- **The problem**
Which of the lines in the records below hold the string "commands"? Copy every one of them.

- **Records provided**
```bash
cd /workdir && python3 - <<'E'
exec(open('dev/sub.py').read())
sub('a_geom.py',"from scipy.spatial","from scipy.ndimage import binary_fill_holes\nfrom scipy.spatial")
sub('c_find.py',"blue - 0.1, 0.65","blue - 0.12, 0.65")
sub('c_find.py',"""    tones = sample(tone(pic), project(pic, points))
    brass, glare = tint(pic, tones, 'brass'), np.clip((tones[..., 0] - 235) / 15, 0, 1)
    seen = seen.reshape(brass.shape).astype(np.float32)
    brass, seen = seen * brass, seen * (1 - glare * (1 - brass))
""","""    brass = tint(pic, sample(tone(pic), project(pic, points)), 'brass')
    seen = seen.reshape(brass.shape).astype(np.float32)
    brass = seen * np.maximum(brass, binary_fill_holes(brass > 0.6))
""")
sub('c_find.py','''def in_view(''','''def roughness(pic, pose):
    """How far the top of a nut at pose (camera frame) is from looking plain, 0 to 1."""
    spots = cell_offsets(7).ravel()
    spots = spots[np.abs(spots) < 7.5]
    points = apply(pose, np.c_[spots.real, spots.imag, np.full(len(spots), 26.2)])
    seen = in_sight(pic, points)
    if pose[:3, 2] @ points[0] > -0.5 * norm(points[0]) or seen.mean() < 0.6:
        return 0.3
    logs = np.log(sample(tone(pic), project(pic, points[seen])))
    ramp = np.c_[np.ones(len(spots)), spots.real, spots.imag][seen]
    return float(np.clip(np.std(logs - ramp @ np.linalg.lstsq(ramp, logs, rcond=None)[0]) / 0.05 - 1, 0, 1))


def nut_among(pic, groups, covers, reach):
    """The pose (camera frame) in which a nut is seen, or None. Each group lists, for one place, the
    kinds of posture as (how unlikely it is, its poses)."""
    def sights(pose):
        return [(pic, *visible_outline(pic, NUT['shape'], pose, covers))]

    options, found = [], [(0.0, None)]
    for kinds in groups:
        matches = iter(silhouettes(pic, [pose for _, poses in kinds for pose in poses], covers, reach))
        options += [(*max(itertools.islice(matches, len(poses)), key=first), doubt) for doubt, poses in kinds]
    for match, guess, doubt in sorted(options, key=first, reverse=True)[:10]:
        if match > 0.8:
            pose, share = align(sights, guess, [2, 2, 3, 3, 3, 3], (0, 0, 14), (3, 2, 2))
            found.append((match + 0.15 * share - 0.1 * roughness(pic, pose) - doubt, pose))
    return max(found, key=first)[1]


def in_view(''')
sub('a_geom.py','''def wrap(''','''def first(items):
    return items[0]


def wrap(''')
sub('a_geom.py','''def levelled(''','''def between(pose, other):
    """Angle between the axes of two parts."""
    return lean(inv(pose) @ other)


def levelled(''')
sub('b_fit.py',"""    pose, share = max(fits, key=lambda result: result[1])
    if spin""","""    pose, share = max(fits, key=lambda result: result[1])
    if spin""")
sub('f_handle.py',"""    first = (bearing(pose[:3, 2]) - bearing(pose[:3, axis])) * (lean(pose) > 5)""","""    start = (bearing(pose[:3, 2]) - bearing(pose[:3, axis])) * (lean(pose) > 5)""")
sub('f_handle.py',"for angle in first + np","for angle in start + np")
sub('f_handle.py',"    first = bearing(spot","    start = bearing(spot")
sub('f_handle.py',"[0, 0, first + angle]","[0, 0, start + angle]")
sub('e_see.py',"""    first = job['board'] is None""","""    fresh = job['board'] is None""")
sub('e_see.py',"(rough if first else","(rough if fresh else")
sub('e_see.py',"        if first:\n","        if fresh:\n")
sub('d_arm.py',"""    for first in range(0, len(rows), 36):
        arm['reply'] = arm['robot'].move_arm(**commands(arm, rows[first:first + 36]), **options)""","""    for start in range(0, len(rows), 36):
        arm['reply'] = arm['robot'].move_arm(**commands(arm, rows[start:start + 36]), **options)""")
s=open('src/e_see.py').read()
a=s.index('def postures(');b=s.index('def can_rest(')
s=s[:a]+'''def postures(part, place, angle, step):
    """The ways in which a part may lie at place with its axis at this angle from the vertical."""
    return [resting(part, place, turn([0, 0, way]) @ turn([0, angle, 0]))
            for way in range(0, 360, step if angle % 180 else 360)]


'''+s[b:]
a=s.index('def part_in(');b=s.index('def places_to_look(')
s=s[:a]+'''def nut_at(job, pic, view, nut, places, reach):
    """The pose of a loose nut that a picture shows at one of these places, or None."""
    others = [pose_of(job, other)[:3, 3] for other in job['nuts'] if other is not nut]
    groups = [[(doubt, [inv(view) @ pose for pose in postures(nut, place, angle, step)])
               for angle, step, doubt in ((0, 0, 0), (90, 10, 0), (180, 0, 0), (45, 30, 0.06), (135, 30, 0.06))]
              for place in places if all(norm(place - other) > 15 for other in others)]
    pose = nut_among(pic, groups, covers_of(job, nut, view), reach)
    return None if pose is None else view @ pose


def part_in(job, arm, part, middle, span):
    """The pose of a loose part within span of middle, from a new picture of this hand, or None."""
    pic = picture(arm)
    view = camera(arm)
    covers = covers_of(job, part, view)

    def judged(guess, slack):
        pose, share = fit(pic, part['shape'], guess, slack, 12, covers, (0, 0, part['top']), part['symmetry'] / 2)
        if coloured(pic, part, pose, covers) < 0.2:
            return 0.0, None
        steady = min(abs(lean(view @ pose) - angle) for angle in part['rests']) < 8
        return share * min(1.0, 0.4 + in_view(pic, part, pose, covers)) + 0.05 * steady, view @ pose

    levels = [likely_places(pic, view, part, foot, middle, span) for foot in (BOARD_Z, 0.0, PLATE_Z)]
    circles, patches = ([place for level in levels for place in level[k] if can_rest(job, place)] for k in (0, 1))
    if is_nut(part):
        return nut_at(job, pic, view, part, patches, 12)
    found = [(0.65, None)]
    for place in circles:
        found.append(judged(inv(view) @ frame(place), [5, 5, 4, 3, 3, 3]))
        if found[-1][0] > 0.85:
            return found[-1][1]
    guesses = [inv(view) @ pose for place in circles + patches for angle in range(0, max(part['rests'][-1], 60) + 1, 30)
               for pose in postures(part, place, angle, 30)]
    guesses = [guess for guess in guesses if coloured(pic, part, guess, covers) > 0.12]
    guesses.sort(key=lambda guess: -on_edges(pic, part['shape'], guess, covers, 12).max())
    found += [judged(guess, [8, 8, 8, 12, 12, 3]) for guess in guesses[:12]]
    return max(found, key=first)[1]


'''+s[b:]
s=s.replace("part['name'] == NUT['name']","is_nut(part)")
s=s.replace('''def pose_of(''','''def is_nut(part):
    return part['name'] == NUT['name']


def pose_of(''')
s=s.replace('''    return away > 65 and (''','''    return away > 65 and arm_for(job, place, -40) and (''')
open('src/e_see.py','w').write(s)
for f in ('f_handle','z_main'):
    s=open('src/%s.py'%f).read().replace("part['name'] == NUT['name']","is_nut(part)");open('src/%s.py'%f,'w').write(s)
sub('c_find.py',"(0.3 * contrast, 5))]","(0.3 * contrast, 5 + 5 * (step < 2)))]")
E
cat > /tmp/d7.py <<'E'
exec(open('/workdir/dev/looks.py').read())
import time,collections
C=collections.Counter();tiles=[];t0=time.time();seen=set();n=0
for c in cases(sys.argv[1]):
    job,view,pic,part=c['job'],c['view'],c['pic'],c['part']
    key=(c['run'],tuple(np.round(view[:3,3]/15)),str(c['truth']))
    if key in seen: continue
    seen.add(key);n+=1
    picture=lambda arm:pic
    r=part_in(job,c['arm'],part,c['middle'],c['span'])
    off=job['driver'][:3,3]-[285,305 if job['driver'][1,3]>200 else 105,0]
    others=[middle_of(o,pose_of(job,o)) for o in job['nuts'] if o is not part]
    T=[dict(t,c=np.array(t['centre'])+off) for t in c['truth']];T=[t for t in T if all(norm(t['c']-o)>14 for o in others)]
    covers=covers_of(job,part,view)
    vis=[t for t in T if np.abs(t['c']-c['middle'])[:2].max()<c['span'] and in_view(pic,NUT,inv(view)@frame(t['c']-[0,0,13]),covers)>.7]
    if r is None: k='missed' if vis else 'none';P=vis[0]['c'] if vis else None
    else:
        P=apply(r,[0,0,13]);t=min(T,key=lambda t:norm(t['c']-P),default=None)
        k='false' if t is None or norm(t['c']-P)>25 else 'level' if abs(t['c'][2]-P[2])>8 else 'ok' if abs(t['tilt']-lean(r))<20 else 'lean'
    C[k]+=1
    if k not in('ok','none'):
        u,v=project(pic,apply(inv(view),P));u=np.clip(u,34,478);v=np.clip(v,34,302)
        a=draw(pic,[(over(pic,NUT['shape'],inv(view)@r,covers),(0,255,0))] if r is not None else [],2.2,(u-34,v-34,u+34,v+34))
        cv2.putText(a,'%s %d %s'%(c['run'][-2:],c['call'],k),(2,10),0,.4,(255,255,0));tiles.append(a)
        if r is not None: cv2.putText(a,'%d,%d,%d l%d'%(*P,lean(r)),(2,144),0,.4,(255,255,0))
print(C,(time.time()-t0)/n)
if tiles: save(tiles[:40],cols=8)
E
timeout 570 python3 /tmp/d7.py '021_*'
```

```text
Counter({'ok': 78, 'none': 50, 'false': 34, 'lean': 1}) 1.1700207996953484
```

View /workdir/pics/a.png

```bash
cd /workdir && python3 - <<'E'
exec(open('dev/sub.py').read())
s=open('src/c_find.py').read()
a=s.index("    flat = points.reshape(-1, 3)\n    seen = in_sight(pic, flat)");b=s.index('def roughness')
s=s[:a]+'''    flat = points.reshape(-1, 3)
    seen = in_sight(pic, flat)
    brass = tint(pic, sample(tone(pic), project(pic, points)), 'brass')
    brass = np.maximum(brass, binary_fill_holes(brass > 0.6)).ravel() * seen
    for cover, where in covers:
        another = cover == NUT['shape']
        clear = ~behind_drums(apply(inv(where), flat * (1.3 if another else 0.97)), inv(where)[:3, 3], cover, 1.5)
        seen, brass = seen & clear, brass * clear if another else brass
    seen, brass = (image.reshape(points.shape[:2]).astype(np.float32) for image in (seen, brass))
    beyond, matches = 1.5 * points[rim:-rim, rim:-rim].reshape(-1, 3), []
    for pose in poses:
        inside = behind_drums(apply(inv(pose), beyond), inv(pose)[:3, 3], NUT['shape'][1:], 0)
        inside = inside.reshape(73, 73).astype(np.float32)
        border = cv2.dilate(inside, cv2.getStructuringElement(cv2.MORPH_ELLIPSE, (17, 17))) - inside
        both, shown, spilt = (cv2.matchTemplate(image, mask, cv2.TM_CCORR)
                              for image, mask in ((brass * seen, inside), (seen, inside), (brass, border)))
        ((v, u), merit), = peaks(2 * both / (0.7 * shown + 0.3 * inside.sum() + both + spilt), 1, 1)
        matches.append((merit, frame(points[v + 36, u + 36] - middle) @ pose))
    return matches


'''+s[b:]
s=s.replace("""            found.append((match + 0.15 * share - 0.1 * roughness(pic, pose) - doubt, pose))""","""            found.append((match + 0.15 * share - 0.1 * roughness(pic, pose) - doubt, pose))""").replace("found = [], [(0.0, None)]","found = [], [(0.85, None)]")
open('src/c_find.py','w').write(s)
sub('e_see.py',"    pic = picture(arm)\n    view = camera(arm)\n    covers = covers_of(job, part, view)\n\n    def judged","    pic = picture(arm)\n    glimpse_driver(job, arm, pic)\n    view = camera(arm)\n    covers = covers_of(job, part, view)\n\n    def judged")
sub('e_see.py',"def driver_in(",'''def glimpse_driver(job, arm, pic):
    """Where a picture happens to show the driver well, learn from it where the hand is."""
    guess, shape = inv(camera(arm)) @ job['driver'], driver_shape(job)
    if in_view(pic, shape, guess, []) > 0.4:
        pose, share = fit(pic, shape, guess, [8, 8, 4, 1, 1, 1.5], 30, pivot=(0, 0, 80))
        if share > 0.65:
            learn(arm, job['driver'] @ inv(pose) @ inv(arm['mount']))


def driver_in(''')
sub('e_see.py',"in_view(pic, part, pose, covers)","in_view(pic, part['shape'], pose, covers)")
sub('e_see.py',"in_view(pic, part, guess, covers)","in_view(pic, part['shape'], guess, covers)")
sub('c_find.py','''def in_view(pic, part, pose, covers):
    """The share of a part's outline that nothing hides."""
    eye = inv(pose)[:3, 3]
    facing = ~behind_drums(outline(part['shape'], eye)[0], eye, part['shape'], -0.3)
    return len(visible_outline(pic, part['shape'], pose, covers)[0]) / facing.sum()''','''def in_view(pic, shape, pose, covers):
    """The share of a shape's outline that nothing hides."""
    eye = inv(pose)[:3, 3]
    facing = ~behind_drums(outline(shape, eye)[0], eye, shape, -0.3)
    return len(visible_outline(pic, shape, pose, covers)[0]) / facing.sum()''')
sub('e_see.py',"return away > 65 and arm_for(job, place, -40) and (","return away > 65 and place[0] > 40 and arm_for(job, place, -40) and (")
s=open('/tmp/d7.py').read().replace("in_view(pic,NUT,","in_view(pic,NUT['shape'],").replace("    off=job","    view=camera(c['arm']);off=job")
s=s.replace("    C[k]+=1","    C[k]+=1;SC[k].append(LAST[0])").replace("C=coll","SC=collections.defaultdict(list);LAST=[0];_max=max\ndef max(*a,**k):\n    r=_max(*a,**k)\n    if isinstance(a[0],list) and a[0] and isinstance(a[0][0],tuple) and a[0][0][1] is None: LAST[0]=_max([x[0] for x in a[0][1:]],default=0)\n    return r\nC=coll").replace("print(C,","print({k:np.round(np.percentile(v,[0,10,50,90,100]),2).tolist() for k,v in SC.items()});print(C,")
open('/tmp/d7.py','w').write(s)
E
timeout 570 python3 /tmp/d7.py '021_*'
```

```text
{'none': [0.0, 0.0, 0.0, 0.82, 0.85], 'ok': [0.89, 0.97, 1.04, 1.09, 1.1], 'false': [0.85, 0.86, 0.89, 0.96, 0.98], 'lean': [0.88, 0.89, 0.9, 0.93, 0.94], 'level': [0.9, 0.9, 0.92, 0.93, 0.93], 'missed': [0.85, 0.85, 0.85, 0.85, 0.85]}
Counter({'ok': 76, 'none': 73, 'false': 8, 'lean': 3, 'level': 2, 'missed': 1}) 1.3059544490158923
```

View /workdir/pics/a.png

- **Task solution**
        arm['reply'] = arm['robot'].move_arm(**commands(arm, rows[first:first + 36]), **options)""","""    for start in range(0, len(rows), 36):
        arm['reply'] = arm['robot'].move_arm(**commands(arm, rows[start:start + 36]), **options)""")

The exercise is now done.